Dora and the Lost City of Gold (2019)

Movie Info

Movie Info

Director
James Bobin
Run Time
1 hour and 42 minutes
Rating
PG

VP Content Ratings

Violence
2/10
Language
0/10
Sex & Nudity
0/10
Star Rating
★★★★4 out of 5

Relevant Quotes

Treasures gained by wickedness do not profit, but righteousness delivers from death.

Proverbs 10:2
For where your treasure is, there your heart will be also.

Matthew 6:21
Dora & friends explore an Incan building deep in the jungle. (c) Paramount Pictures

My children having long flown the coop, I have never seen any of the episodes of the popular “Dora the Explorer” Nickelodeon cartoon that debuted in 2000. And yet I enjoyed the sometimes over the top movie adventures of this spunky Latina heroine—indeed, her ethnicity was for me one of the film’s major attractions.  Almost as good as seeing an African American Spider Man.

16-year-old Dora (Isabela Moner) has been raised in the South American jungle by her explorer/scientist parents (Eva Longoria, Michael Peña), so she is dismayed and apprehensive when they send her to Los Angeles to live with her cousin Diego (Jeff Wahlberg) where they will be attending high school. She would much prefer to remain with her parents because they are setting forth to find the legendary Incan city of Parapata. However, the search could be dangerous, plus it is time for her, home schooled by herself for so long, to learn to socialize.

“Be yourself” was their parting advice. The eager, overly optimistic girl finds that to be a problem, as when she does a solo dance at a school gathering that totally embarrasses Diego so that he tries to keep her at a distance. Class president Sammy (Madeline Madden) perceives the smart newcomer as a threat, and so it is only class nerd Randy (Nicholas Coombe) who is drawn to her. Compared to the jungle, high school proves to be a more dangerous environment for Dora, though she does have her pet monkey Boots with her still.

However, when treasure hunters kidnap Dora to use her for locating her parents, the girl finds herself back in South America. Kidnapped with her are Diego, Sammy, and Randy. After they are rescued by  a mysterious stranger, Alejandro (Eugenio Derbez), the five strike off into the jungle in search of Dora’s parents, who have broken off phone contact. It is easy to guess who the uneasy outsiders are now and who the confident one, at home in her  familiar surroundings.

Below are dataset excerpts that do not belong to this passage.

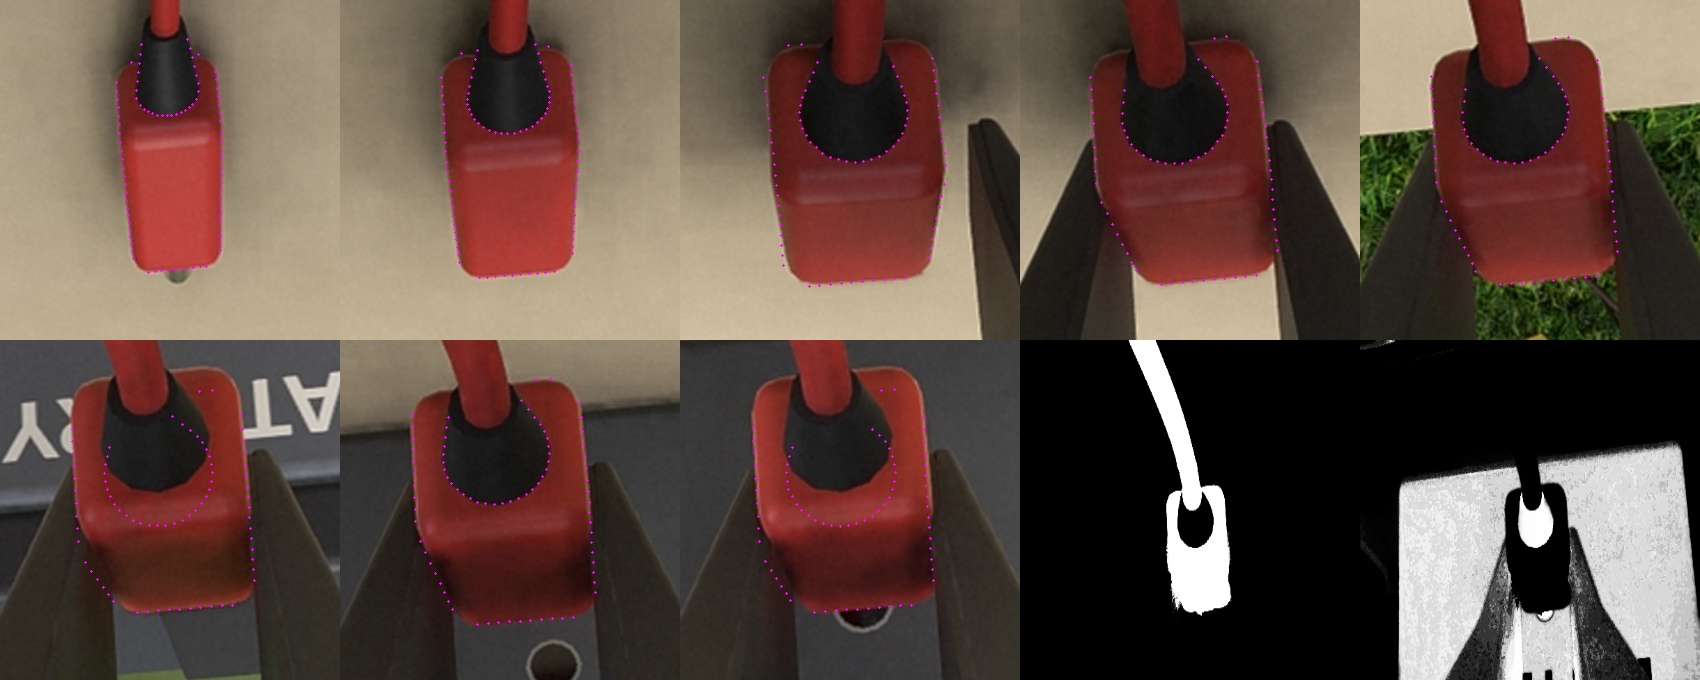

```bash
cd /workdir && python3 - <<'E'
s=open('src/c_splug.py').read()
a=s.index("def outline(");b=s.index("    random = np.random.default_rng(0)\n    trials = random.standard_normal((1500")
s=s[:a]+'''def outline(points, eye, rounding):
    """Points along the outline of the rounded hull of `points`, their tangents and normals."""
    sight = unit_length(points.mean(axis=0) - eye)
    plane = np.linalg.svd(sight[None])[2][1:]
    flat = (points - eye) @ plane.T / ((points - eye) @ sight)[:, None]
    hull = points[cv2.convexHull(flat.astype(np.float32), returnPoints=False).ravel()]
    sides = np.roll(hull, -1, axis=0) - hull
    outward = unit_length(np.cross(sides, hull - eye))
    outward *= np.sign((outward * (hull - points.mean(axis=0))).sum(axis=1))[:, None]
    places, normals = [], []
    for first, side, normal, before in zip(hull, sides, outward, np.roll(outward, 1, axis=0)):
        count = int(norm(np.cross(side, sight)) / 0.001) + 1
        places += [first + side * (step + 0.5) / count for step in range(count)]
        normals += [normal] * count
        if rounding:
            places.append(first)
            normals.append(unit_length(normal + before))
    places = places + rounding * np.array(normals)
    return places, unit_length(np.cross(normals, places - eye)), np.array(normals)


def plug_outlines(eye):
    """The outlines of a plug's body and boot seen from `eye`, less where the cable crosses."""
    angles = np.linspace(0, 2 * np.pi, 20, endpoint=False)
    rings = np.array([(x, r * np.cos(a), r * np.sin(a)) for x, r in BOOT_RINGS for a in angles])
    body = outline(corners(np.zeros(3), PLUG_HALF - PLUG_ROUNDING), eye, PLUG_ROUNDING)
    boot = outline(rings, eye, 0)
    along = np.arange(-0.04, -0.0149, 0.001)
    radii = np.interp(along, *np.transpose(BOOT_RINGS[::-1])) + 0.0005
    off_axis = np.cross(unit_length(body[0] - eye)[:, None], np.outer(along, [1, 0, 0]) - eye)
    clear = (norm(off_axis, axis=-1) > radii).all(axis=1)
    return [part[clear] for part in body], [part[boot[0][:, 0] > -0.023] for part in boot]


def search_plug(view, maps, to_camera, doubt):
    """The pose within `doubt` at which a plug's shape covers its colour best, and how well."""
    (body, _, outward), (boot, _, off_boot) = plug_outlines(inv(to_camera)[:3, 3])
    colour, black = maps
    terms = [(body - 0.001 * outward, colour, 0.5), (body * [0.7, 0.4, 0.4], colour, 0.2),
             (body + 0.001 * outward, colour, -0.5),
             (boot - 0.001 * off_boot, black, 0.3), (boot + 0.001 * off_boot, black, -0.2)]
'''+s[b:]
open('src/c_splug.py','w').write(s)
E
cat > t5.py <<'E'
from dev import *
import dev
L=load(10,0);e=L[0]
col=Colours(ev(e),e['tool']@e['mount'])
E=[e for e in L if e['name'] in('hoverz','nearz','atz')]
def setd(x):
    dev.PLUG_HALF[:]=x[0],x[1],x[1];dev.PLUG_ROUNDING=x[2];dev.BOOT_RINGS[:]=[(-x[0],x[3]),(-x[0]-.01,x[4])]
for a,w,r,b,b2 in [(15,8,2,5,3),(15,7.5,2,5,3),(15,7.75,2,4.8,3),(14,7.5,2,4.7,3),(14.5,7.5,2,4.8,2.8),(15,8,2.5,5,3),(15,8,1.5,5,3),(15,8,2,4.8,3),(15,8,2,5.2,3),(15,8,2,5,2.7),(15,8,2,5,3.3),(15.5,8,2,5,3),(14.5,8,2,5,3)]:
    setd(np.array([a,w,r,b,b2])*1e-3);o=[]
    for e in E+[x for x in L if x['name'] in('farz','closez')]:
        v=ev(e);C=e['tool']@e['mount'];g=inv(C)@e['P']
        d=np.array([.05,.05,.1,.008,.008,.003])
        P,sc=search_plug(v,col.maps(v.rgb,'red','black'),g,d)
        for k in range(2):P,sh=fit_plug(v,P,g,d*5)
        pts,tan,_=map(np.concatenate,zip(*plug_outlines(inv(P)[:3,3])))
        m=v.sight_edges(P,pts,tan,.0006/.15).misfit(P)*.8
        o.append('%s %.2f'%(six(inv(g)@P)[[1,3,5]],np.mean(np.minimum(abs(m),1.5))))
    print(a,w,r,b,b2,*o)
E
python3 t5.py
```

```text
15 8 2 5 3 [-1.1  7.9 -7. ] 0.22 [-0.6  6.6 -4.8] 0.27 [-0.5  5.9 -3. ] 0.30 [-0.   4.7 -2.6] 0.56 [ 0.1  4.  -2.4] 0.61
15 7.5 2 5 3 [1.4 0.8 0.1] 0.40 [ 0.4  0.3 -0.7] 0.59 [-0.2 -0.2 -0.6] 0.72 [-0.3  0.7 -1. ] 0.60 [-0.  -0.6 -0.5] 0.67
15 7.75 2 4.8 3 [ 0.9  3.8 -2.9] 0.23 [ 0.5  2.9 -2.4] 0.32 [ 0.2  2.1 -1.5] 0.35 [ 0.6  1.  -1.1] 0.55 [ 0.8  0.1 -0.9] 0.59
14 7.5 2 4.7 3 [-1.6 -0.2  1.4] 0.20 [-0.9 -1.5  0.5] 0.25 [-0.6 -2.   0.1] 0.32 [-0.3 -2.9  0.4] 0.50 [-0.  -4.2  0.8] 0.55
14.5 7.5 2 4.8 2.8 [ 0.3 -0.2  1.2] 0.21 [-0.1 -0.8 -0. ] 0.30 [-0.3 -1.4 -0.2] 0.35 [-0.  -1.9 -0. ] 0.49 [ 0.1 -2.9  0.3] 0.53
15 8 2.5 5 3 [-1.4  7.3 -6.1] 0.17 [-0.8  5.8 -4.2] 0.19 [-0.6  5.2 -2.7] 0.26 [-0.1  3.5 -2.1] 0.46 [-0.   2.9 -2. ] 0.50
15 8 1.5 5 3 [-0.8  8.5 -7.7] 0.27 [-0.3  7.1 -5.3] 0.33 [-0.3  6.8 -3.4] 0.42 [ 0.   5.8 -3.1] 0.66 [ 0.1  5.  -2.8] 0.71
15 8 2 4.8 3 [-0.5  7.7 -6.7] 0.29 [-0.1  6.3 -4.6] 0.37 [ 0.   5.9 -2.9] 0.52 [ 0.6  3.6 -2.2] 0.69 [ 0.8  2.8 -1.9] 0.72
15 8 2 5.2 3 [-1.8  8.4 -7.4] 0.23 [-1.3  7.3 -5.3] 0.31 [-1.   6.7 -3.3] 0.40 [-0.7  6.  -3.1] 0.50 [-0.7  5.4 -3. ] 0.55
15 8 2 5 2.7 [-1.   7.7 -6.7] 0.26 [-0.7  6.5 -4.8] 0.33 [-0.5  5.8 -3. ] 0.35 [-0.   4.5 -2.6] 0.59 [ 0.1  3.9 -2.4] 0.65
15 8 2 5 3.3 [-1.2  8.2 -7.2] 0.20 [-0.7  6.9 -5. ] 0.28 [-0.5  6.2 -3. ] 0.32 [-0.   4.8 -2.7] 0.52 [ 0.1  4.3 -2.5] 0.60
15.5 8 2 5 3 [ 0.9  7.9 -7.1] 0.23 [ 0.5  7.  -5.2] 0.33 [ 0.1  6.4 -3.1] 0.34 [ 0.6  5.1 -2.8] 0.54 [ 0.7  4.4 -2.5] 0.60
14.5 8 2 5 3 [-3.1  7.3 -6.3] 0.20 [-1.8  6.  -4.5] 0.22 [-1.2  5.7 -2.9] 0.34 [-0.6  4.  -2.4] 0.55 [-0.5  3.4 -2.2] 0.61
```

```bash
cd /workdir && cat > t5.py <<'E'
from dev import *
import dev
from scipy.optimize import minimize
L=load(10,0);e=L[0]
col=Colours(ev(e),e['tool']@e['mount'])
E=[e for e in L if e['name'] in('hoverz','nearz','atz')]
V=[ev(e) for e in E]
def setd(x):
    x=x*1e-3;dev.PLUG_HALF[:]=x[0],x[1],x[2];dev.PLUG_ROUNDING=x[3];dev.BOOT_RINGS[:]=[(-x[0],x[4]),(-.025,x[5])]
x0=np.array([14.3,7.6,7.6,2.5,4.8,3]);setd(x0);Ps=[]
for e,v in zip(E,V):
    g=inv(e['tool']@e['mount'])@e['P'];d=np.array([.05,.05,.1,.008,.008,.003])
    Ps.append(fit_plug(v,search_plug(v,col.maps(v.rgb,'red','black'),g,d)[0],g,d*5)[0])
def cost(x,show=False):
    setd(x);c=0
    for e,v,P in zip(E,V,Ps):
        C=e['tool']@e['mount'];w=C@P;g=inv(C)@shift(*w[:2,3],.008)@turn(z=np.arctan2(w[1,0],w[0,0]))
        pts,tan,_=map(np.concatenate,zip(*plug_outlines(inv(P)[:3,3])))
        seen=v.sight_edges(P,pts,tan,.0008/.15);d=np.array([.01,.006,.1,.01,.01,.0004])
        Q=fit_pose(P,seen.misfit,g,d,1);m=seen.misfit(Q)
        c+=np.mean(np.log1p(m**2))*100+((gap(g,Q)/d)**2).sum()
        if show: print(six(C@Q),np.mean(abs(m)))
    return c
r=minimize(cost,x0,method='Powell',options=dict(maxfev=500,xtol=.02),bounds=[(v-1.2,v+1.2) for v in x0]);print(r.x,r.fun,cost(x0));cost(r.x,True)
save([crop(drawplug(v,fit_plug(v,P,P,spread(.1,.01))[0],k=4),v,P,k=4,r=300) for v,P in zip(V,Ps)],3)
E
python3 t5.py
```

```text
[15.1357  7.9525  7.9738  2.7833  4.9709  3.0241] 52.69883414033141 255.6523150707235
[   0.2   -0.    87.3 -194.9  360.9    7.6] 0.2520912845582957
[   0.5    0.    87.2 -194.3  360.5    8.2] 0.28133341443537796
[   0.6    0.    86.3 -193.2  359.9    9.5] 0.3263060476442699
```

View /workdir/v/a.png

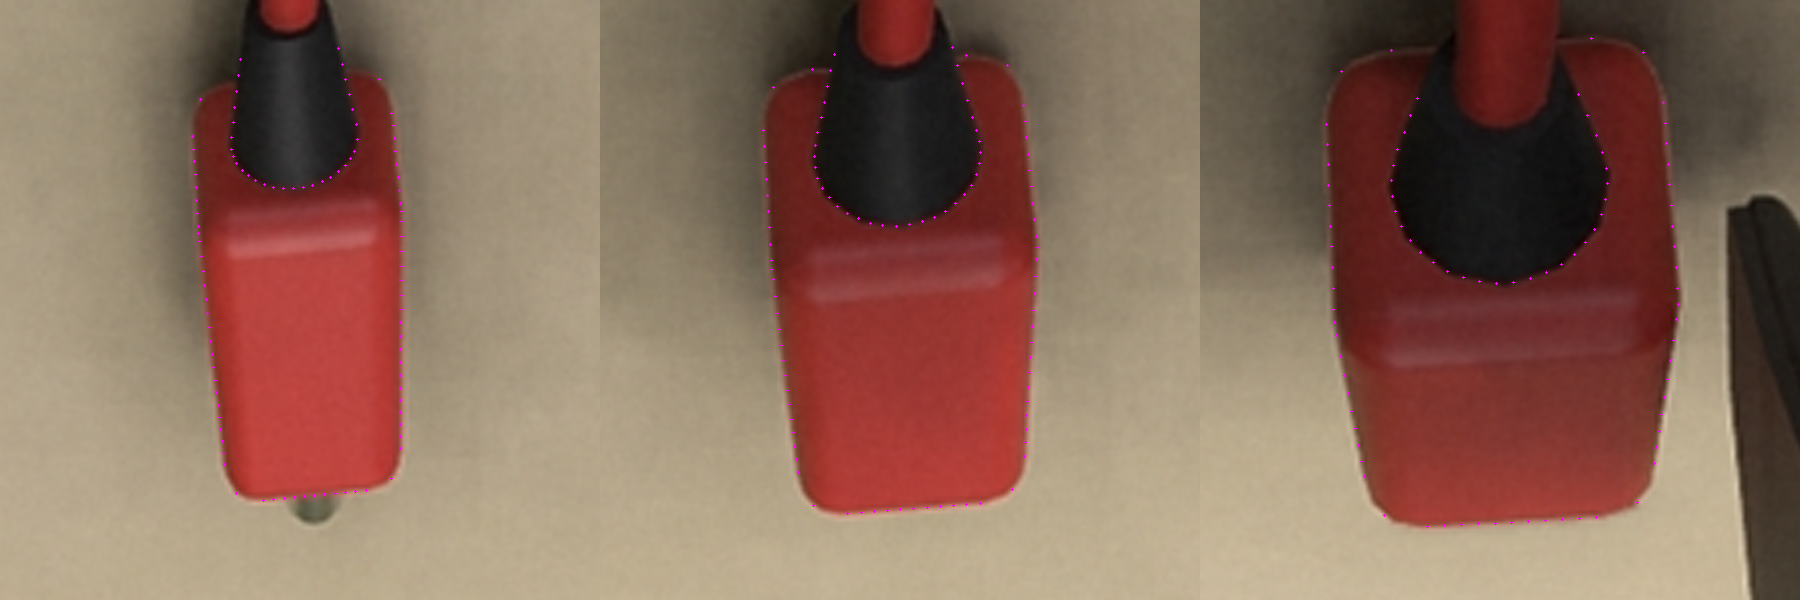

Isabela Moner is perfect as the always optimistic, no matter what, heroine who never gives up. She is naïve perhaps in a North American high school, but never defeated by her failures, nor does she become embittered or seek vengeance on those who put her down. It is fun when she speaks directly to us at times, bringing us into her joke. Dora’s ethnicity is another plus, making this an enjoyable variation on the old King Solomon’s Mines jungle genre.  Indiana Jones would have loved her.